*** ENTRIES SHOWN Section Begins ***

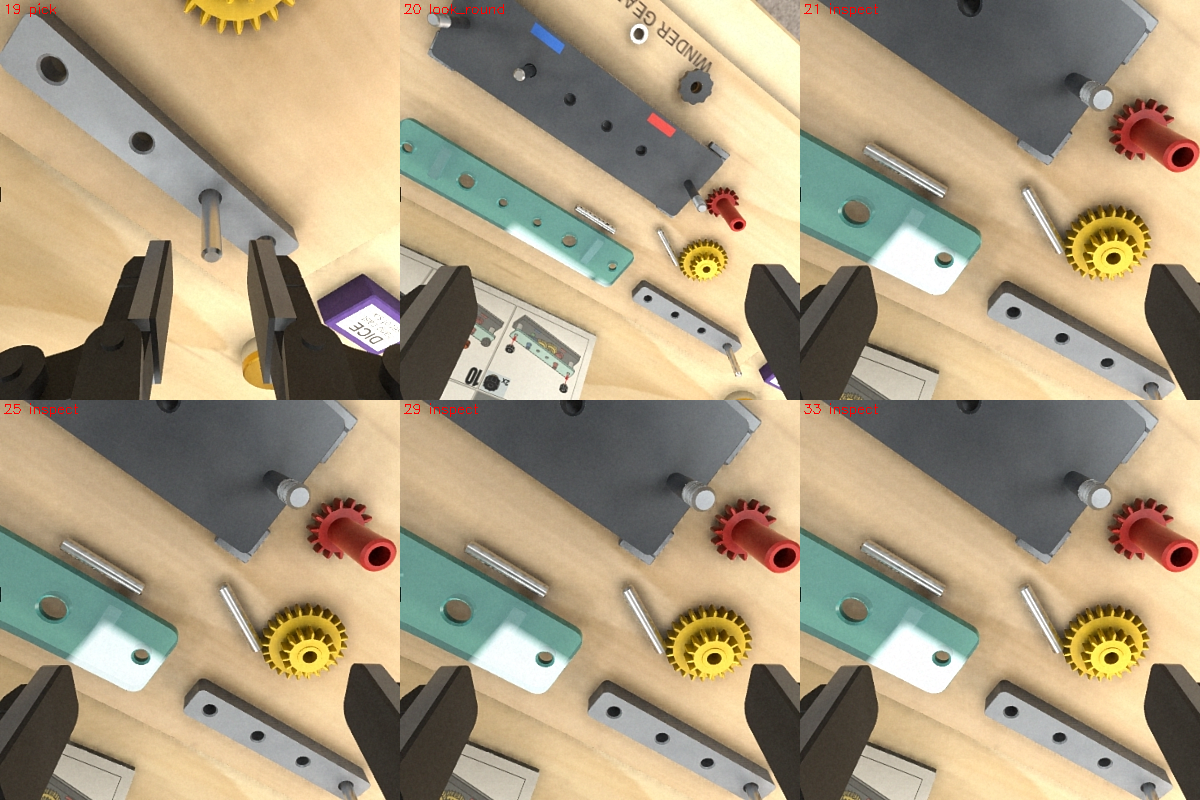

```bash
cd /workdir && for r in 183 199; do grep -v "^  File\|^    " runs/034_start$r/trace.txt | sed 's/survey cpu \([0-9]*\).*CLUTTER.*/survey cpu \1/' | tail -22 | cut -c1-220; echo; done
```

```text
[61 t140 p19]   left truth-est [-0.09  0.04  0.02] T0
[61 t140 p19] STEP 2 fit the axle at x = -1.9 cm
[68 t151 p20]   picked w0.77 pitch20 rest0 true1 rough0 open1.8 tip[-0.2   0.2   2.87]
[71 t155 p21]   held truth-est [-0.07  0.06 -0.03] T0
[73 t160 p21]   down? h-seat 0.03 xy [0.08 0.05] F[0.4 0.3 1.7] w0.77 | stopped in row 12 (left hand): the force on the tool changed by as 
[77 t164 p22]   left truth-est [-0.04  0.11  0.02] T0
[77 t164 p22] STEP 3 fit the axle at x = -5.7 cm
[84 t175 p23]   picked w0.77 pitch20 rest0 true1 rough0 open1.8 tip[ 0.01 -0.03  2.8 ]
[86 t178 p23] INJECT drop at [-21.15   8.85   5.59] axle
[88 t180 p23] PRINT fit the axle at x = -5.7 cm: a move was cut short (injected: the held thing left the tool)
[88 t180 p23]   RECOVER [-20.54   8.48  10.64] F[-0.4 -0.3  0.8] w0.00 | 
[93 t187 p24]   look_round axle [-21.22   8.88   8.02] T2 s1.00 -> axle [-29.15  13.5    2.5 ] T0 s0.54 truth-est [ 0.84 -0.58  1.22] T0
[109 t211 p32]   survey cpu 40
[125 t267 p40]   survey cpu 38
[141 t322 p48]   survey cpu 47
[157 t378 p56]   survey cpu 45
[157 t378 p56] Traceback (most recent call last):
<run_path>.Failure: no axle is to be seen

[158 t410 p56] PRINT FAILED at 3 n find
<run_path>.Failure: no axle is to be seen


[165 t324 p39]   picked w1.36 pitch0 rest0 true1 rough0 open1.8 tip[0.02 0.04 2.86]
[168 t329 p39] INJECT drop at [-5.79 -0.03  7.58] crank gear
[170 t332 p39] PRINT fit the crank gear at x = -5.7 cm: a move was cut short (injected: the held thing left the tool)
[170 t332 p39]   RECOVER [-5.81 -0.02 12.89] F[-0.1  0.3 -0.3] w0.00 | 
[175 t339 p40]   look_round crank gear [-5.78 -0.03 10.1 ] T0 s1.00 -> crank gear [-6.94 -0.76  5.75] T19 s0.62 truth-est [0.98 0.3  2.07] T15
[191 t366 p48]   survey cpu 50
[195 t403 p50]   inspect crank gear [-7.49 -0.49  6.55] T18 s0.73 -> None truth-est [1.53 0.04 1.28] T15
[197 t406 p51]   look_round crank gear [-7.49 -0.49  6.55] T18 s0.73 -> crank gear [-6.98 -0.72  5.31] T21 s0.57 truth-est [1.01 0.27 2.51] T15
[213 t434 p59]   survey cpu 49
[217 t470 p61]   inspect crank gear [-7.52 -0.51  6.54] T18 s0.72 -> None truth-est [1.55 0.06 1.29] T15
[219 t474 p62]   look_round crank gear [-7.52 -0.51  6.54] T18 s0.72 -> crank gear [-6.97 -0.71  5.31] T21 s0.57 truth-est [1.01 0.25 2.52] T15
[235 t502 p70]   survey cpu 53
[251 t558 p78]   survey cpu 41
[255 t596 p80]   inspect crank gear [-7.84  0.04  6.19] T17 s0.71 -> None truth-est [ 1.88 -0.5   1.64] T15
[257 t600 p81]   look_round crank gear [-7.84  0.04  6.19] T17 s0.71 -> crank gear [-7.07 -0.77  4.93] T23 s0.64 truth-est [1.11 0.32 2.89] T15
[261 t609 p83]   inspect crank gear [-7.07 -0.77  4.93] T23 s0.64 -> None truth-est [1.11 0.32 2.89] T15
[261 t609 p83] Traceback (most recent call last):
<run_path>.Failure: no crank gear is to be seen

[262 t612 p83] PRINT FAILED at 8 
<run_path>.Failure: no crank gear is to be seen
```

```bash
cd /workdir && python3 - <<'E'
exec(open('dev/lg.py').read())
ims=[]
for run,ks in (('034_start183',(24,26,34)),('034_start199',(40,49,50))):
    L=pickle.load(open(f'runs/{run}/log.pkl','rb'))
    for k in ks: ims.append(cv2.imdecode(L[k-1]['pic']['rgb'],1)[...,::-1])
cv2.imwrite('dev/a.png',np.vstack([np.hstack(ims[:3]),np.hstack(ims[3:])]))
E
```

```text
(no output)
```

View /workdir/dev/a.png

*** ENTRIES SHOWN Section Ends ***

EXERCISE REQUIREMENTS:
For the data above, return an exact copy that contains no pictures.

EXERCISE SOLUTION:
```bash
cd /workdir && for r in 183 199; do grep -v "^  File\|^    " runs/034_start$r/trace.txt | sed 's/survey cpu \([0-9]*\).*CLUTTER.*/survey cpu \1/' | tail -22 | cut -c1-220; echo; done
```

```text
[61 t140 p19]   left truth-est [-0.09  0.04  0.02] T0
[61 t140 p19] STEP 2 fit the axle at x = -1.9 cm
[68 t151 p20]   picked w0.77 pitch20 rest0 true1 rough0 open1.8 tip[-0.2   0.2   2.87]
[71 t155 p21]   held truth-est [-0.07  0.06 -0.03] T0
[73 t160 p21]   down? h-seat 0.03 xy [0.08 0.05] F[0.4 0.3 1.7] w0.77 | stopped in row 12 (left hand): the force on the tool changed by as 
[77 t164 p22]   left truth-est [-0.04  0.11  0.02] T0
[77 t164 p22] STEP 3 fit the axle at x = -5.7 cm
[84 t175 p23]   picked w0.77 pitch20 rest0 true1 rough0 open1.8 tip[ 0.01 -0.03  2.8 ]
[86 t178 p23] INJECT drop at [-21.15   8.85   5.59] axle
[88 t180 p23] PRINT fit the axle at x = -5.7 cm: a move was cut short (injected: the held thing left the tool)
[88 t180 p23]   RECOVER [-20.54   8.48  10.64] F[-0.4 -0.3  0.8] w0.00 | 
[93 t187 p24]   look_round axle [-21.22   8.88   8.02] T2 s1.00 -> axle [-29.15  13.5    2.5 ] T0 s0.54 truth-est [ 0.84 -0.58  1.22] T0
[109 t211 p32]   survey cpu 40
[125 t267 p40]   survey cpu 38
[141 t322 p48]   survey cpu 47
[157 t378 p56]   survey cpu 45
[157 t378 p56] Traceback (most recent call last):
<run_path>.Failure: no axle is to be seen

[158 t410 p56] PRINT FAILED at 3 n find
<run_path>.Failure: no axle is to be seen


[165 t324 p39]   picked w1.36 pitch0 rest0 true1 rough0 open1.8 tip[0.02 0.04 2.86]
[168 t329 p39] INJECT drop at [-5.79 -0.03  7.58] crank gear
[170 t332 p39] PRINT fit the crank gear at x = -5.7 cm: a move was cut short (injected: the held thing left the tool)
[170 t332 p39]   RECOVER [-5.81 -0.02 12.89] F[-0.1  0.3 -0.3] w0.00 | 
[175 t339 p40]   look_round crank gear [-5.78 -0.03 10.1 ] T0 s1.00 -> crank gear [-6.94 -0.76  5.75] T19 s0.62 truth-est [0.98 0.3  2.07] T15
[191 t366 p48]   survey cpu 50
[195 t403 p50]   inspect crank gear [-7.49 -0.49  6.55] T18 s0.73 -> None truth-est [1.53 0.04 1.28] T15
[197 t406 p51]   look_round crank gear [-7.49 -0.49  6.55] T18 s0.73 -> crank gear [-6.98 -0.72  5.31] T21 s0.57 truth-est [1.01 0.27 2.51] T15
[213 t434 p59]   survey cpu 49
[217 t470 p61]   inspect crank gear [-7.52 -0.51  6.54] T18 s0.72 -> None truth-est [1.55 0.06 1.29] T15
[219 t474 p62]   look_round crank gear [-7.52 -0.51  6.54] T18 s0.72 -> crank gear [-6.97 -0.71  5.31] T21 s0.57 truth-est [1.01 0.25 2.52] T15
[235 t502 p70]   survey cpu 53
[251 t558 p78]   survey cpu 41
[255 t596 p80]   inspect crank gear [-7.84  0.04  6.19] T17 s0.71 -> None truth-est [ 1.88 -0.5   1.64] T15
[257 t600 p81]   look_round crank gear [-7.84  0.04  6.19] T17 s0.71 -> crank gear [-7.07 -0.77  4.93] T23 s0.64 truth-est [1.11 0.32 2.89] T15
[261 t609 p83]   inspect crank gear [-7.07 -0.77  4.93] T23 s0.64 -> None truth-est [1.11 0.32 2.89] T15
[261 t609 p83] Traceback (most recent call last):
<run_path>.Failure: no crank gear is to be seen

[262 t612 p83] PRINT FAILED at 8 
<run_path>.Failure: no crank gear is to be seen
```

```bash
cd /workdir && python3 - <<'E'
exec(open('dev/lg.py').read())
ims=[]
for run,ks in (('034_start183',(24,26,34)),('034_start199',(40,49,50))):
    L=pickle.load(open(f'runs/{run}/log.pkl','rb'))
    for k in ks: ims.append(cv2.imdecode(L[k-1]['pic']['rgb'],1)[...,::-1])
cv2.imwrite('dev/a.png',np.vstack([np.hstack(ims[:3]),np.hstack(ims[3:])]))
E
```

```text
(no output)
```

View /workdir/dev/a.png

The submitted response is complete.